NEW YORK – The RailTrends conference in New York has been called the greatest single collection of rail investors in one place, and it has featured in recent years a level of introspection by an industry that hasn’t grown much despite regular promises to do so.
But the event this year wrapped up Friday with presentations from two Class 1 railroad CEOs – Keith Creel of Canadian Pacific Kansas City (CPKC) and Jim Vena of Union Pacific – that were generally upbeat after a year or more of railroad performance that most industry members would agree could signal better days ahead.
This is the second RailTrends conference following the formal merger of Canadian Pacific (NASDAQ: CP) and Kansas City Southern in March 2023. Creel received the Railroad Innovator award at the conference from Progressive Railroading, one of the sponsors of RailTrends. His acceptance speech gave him an opportunity to talk about the service offerings that came from the combination of CP with its Canadian system and Kansas City Southern’s north-south orientation from the U.S. Midwest down into Mexico.

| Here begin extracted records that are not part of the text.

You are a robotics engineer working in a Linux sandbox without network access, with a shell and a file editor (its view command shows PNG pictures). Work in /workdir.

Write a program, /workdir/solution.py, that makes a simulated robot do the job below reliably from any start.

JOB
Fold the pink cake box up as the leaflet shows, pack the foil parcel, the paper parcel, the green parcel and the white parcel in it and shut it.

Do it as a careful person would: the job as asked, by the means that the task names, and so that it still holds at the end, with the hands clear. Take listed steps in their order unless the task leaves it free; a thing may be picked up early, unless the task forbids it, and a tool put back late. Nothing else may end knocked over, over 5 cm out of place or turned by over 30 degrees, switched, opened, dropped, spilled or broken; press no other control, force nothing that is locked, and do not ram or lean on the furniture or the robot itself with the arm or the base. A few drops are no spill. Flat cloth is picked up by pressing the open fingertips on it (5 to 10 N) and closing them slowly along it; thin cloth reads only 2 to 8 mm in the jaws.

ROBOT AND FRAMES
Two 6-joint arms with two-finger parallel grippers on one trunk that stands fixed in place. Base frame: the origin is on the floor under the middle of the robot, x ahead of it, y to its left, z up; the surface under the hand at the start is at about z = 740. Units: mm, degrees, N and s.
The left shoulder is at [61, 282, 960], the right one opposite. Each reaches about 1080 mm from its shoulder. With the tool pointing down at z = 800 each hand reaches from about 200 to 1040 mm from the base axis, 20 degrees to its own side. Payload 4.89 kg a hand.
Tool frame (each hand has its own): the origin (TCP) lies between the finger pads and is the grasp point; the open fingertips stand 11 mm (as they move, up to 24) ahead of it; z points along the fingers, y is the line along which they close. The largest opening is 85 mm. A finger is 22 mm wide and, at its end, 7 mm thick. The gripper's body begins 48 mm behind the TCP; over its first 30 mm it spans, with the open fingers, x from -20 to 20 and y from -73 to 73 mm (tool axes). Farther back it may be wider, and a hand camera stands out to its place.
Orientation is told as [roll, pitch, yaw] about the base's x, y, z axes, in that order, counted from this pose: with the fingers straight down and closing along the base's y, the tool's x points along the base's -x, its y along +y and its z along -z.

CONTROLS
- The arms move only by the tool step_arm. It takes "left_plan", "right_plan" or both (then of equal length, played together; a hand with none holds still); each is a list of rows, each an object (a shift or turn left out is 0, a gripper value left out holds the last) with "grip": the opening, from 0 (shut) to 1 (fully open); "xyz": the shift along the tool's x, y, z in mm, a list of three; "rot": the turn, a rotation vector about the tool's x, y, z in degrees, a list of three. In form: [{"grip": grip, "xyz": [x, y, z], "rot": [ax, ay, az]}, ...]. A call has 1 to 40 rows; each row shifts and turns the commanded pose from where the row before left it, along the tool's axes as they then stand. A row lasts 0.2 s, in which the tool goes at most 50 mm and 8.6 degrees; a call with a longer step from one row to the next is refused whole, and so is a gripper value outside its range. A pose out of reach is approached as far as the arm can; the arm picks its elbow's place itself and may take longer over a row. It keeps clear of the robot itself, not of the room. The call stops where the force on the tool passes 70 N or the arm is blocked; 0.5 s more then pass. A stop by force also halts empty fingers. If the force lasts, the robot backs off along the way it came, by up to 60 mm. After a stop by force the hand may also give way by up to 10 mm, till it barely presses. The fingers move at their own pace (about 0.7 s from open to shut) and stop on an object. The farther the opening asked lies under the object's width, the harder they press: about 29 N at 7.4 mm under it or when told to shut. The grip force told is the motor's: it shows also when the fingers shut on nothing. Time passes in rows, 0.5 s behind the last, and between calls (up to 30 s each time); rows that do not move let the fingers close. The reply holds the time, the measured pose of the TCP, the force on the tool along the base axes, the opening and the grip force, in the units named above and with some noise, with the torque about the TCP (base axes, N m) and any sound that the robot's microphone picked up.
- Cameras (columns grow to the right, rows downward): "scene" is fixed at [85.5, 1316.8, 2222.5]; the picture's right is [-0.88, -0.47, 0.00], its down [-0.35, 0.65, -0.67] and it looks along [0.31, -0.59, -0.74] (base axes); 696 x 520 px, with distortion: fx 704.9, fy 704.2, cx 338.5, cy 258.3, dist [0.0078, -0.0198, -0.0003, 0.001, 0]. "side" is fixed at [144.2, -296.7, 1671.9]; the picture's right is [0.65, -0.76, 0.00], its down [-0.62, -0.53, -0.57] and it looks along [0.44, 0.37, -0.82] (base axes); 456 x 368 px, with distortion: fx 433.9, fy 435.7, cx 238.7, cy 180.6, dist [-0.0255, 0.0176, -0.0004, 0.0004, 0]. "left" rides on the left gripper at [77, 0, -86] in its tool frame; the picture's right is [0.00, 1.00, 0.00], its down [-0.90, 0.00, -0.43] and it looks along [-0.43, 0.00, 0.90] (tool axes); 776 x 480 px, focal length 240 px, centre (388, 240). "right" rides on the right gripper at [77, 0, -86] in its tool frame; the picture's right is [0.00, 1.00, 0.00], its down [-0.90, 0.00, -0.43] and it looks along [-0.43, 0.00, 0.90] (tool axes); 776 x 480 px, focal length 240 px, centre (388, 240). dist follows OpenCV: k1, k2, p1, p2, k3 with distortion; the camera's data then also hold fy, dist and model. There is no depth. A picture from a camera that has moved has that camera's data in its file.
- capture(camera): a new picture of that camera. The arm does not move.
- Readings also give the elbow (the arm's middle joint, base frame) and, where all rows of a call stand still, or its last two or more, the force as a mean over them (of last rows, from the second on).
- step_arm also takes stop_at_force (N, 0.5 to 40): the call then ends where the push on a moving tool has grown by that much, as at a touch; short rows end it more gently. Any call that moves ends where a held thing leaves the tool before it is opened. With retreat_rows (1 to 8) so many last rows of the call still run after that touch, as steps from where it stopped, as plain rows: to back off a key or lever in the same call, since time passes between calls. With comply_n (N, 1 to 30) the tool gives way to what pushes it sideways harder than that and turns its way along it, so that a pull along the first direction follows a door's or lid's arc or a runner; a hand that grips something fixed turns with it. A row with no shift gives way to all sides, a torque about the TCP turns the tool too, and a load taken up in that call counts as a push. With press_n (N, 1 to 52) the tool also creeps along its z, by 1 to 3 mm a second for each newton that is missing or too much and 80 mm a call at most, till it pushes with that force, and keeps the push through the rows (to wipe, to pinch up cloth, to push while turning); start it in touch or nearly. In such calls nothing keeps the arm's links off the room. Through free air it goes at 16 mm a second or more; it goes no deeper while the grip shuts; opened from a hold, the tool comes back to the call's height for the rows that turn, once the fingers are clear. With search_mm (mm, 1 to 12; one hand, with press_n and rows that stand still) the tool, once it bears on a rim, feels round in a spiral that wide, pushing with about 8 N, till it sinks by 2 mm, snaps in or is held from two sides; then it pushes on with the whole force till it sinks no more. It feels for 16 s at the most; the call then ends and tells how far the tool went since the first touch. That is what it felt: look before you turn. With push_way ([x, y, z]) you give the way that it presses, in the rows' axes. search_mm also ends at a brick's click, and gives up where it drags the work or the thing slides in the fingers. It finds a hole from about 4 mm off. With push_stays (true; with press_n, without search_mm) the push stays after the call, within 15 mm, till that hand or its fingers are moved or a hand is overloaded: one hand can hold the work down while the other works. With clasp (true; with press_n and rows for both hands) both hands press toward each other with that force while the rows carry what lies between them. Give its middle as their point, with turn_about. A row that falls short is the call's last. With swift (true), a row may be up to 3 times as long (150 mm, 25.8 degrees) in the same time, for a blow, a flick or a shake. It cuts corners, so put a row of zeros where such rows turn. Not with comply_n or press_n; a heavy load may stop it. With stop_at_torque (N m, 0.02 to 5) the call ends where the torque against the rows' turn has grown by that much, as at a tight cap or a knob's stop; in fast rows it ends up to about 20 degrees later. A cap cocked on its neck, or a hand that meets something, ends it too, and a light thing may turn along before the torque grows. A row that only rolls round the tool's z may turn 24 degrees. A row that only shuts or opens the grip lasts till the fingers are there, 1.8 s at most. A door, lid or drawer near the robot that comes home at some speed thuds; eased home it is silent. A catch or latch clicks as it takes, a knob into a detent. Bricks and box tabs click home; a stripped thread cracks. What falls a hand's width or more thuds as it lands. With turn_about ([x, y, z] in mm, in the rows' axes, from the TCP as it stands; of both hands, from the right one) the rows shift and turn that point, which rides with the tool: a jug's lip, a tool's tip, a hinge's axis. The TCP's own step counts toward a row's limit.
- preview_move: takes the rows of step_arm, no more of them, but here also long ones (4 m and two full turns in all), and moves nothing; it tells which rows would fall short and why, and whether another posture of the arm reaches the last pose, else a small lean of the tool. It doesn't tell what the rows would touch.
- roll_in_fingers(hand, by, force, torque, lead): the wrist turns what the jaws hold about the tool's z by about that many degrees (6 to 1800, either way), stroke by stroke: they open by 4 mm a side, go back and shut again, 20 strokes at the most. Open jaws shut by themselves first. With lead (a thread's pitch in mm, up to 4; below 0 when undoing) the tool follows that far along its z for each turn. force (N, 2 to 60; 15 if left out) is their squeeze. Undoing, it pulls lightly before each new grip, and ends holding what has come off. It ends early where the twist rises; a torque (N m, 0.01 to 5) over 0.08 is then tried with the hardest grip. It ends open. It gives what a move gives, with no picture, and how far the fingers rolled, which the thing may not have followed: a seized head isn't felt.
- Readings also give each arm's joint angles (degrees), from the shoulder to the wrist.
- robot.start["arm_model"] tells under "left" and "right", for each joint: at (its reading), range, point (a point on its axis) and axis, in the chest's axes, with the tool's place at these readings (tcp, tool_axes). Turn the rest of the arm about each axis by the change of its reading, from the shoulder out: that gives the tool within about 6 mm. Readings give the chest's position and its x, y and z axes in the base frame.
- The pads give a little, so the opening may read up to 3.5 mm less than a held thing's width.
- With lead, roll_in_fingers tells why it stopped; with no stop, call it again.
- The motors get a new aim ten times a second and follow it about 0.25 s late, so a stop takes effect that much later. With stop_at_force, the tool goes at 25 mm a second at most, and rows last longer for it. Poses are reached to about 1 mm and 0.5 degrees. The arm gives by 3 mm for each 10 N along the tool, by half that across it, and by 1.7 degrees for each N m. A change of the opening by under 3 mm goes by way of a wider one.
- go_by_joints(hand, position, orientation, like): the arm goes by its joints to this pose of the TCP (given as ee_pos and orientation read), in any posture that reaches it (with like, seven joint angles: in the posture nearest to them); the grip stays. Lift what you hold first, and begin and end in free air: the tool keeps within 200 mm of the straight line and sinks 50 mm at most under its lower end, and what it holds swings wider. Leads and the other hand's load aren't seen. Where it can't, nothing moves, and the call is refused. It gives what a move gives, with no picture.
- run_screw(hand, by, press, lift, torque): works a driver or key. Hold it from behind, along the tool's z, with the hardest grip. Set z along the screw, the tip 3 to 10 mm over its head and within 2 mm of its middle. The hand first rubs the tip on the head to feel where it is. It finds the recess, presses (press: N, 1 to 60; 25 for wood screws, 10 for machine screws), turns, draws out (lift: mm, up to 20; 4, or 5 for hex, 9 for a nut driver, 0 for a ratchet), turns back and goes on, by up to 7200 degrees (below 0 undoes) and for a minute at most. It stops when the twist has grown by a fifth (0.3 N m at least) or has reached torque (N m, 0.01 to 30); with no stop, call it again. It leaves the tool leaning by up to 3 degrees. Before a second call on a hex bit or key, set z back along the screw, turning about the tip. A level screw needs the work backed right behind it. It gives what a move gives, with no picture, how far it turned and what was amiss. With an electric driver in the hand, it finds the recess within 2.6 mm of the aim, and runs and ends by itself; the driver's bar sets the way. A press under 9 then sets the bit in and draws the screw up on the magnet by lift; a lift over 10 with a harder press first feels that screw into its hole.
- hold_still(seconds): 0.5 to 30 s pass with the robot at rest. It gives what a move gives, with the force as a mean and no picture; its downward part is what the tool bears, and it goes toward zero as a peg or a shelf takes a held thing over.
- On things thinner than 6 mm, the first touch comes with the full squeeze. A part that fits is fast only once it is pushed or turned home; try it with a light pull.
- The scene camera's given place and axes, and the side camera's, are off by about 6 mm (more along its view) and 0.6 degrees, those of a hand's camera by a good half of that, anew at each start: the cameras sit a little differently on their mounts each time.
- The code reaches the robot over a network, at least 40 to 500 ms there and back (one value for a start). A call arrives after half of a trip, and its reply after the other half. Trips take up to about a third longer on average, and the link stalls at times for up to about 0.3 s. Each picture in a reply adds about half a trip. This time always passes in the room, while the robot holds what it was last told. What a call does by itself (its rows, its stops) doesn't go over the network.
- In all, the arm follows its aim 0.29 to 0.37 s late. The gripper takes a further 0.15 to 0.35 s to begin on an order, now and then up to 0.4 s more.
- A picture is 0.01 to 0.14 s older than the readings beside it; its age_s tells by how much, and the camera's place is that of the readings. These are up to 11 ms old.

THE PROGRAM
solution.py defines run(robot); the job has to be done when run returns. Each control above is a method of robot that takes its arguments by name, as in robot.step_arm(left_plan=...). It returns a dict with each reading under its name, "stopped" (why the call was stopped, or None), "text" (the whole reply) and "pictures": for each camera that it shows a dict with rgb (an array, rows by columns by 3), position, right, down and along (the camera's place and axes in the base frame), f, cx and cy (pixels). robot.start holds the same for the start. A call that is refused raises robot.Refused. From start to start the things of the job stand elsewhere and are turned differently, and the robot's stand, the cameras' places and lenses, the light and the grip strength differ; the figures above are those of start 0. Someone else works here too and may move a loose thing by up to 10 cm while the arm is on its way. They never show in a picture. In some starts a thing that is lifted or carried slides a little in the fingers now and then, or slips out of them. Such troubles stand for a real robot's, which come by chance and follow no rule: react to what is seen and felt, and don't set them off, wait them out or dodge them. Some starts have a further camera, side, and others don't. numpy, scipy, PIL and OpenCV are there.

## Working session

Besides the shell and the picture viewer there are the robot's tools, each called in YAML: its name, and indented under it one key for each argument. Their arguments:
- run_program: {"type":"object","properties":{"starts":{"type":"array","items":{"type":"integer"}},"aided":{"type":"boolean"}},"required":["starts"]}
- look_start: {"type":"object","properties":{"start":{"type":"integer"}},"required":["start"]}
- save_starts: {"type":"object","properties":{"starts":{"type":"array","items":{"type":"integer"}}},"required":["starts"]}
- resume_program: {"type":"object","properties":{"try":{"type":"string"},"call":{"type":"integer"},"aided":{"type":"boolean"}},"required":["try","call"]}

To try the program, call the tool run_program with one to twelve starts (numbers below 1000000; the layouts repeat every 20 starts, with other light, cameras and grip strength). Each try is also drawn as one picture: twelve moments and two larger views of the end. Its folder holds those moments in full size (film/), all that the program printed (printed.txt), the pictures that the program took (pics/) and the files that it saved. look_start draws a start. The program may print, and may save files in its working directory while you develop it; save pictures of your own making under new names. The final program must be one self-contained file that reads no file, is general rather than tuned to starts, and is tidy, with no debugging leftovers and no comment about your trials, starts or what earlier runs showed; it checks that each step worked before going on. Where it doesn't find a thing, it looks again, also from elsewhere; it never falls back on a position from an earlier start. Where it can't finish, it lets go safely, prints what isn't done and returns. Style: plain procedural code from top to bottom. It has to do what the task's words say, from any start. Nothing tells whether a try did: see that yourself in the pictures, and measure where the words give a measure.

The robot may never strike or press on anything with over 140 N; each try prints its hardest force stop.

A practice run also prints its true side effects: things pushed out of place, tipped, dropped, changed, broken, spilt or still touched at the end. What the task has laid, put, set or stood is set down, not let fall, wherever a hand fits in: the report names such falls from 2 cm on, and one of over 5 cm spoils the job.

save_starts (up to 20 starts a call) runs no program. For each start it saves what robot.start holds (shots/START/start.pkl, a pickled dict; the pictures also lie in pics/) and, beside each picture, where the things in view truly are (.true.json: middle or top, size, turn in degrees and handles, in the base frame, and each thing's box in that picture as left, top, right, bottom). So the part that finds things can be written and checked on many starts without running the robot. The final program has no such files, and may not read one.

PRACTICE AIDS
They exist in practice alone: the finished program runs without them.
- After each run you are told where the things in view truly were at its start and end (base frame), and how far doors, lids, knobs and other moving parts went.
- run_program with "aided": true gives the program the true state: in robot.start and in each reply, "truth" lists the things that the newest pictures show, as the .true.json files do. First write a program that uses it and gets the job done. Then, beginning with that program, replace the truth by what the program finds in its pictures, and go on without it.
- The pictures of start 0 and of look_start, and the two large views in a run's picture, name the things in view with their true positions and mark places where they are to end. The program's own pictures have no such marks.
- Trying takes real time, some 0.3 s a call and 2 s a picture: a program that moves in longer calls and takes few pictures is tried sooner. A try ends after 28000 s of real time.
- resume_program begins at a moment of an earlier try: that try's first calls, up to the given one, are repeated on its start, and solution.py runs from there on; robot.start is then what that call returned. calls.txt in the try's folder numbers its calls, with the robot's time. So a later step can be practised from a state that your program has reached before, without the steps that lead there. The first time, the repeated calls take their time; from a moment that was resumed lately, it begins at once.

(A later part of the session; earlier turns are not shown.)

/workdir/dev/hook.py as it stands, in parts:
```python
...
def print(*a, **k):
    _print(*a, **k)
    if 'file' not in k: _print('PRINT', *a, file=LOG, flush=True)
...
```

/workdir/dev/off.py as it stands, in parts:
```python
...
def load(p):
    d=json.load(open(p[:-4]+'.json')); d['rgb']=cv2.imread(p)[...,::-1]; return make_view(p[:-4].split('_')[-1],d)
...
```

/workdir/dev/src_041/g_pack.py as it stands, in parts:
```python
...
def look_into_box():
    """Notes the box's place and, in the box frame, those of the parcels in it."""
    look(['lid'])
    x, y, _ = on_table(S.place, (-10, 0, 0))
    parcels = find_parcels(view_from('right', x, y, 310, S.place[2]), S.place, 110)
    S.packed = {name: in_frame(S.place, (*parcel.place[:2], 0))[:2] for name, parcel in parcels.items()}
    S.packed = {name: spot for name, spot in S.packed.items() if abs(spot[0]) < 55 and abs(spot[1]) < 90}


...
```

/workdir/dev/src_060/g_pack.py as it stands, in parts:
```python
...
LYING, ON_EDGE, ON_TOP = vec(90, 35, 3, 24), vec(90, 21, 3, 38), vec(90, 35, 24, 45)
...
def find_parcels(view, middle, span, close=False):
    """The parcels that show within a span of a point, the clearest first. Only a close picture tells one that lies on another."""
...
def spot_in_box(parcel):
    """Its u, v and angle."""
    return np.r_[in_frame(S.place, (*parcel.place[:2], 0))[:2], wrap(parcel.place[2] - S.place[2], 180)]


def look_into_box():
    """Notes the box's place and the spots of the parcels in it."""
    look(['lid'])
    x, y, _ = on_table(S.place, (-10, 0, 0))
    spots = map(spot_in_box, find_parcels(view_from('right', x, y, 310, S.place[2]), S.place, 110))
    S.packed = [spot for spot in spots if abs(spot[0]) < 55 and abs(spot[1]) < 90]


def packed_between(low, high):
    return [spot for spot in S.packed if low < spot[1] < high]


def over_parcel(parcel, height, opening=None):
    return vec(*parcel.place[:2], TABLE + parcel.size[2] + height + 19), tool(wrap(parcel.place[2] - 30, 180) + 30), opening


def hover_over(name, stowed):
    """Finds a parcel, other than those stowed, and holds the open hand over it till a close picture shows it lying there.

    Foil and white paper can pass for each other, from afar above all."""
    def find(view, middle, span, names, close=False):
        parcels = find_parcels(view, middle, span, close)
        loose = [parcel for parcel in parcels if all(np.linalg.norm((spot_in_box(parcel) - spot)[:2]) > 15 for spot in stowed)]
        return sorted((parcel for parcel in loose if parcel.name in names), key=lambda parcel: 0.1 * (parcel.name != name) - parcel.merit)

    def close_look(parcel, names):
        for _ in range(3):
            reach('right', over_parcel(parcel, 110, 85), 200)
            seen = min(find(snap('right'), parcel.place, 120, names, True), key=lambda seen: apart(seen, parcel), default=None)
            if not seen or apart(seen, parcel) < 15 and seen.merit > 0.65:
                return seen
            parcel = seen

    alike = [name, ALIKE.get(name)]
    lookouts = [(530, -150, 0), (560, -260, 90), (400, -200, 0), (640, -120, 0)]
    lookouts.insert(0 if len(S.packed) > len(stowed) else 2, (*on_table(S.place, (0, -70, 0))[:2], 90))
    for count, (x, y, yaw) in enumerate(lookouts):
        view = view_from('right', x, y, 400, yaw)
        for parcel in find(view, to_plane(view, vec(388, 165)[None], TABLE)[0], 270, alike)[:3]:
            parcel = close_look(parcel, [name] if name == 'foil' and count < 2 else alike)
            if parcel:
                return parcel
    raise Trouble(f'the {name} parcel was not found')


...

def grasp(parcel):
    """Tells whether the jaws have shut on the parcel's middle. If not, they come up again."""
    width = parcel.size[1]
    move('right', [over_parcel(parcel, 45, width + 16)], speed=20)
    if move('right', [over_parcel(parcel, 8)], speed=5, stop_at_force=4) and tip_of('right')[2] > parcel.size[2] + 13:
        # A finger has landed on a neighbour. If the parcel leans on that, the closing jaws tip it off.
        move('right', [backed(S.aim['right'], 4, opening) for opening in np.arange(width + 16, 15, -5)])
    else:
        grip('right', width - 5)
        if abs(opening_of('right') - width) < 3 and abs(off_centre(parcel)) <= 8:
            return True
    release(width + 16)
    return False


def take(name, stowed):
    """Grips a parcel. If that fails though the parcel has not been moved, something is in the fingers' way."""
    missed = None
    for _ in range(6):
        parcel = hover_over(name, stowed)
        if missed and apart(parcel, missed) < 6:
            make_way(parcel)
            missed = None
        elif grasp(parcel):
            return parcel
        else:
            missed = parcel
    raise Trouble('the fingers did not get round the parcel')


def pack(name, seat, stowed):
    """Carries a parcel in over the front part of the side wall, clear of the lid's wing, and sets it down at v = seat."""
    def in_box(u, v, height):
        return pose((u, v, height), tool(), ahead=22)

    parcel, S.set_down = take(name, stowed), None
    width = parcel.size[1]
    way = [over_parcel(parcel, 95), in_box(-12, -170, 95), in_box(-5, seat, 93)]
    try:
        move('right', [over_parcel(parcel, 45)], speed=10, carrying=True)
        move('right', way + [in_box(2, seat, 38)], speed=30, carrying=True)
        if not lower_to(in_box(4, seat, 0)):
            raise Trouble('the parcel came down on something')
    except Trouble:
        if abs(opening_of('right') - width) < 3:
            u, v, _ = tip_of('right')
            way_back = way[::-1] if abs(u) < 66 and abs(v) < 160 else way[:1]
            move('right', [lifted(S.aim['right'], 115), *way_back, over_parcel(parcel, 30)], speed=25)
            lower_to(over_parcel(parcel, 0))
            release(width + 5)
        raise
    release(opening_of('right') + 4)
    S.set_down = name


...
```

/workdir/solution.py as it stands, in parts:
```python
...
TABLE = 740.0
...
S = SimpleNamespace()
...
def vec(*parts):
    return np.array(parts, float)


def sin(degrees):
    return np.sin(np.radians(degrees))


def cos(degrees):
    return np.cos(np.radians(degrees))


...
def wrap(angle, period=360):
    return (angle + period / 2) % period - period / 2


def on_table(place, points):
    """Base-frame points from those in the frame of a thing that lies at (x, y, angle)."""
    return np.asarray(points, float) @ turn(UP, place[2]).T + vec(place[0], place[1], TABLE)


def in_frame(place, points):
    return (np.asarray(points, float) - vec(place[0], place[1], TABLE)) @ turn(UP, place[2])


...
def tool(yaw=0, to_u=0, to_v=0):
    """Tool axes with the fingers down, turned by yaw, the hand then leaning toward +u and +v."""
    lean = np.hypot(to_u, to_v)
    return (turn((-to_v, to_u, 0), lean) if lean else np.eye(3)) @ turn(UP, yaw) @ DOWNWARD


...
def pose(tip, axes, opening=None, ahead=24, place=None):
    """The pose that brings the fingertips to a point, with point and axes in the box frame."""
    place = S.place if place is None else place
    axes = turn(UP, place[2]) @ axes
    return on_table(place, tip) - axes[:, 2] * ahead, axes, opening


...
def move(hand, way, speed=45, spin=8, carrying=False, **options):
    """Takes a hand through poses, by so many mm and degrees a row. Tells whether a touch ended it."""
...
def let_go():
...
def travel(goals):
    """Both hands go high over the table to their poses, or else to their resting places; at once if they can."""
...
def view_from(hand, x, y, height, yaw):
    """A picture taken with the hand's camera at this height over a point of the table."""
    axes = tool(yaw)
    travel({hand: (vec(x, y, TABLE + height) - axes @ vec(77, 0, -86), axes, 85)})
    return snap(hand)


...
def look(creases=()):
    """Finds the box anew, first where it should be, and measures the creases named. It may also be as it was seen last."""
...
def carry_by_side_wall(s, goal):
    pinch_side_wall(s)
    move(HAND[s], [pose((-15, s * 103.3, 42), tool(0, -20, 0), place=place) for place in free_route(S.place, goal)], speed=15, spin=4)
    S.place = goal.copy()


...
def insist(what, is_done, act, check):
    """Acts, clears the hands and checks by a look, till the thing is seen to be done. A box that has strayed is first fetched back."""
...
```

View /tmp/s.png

The Midwest Mexico Express – “a train that originates in Chicago every day, goes deep into Mexico to a place called San Luis Potosi, deep into the industrial heartland of Mexico” – takes four days and is “trucklike reliable,” Creel said.
“That’s a key word if you want to enjoy growth in this industry, shaking our age-old probably earned and deserved reputation of being unreliable,” Creel said. Putting the Mexico Express into the market has yielded “tremendous growth,” he added.
But more significantly, according to Creel, it has established “the gold star for what is possible and allowed us an innovative platform to go into customers, go into business partners, some of whom we’ve never had business with before, to talk about new opportunities.”
Creel went further, talking about a 6,000-mile trip that also would be possible with the merger of the two railways.
He began in Saint John, a city in New Brunswick, Canada, across the border with Maine. He said it was the closest “tidewater” port to several cities, including Toronto, Montreal and Chicago and therefore more competitive in some ways with the larger Canadian Port of Halifax.
Creel imagined a container of diapers coming into Saint John, “putting it in a CPKC box car, taking it all the way down to Texas.”
“There are a lot of diapers being consumed with babies in Texas, which is a growing population center,” he added. “Think about down in Texas, when that container gets empty, you can take the same container and fill it with cotton that is being consumed at Mexican textile facilities that are in and around San Luis Potosi.”
When that trip is finished, the railcar can be filled with some of the products being manufactured in that industrial center, Creel said, ticking off “televisions, they make a lot of refrigerators, a lot of washers and dryers.”
The container doesn’t just need to go to Chicago to service the U.S. market, Creel said; it can go all the way to Toronto.
And in Toronto, he said, CPKC has “a very key customer that produces cereals that are consumed guess where?” That location: Saint John. Creel sees that possibility as a 6,000-mile round trip with no deadheading.
“That is something that was never possible without the innovation of this network and without a marketing team that was hungry and humbled to go to the customer to identify solutions that not only serve the environment, but it serves the commerce among these three nations,” Creel said.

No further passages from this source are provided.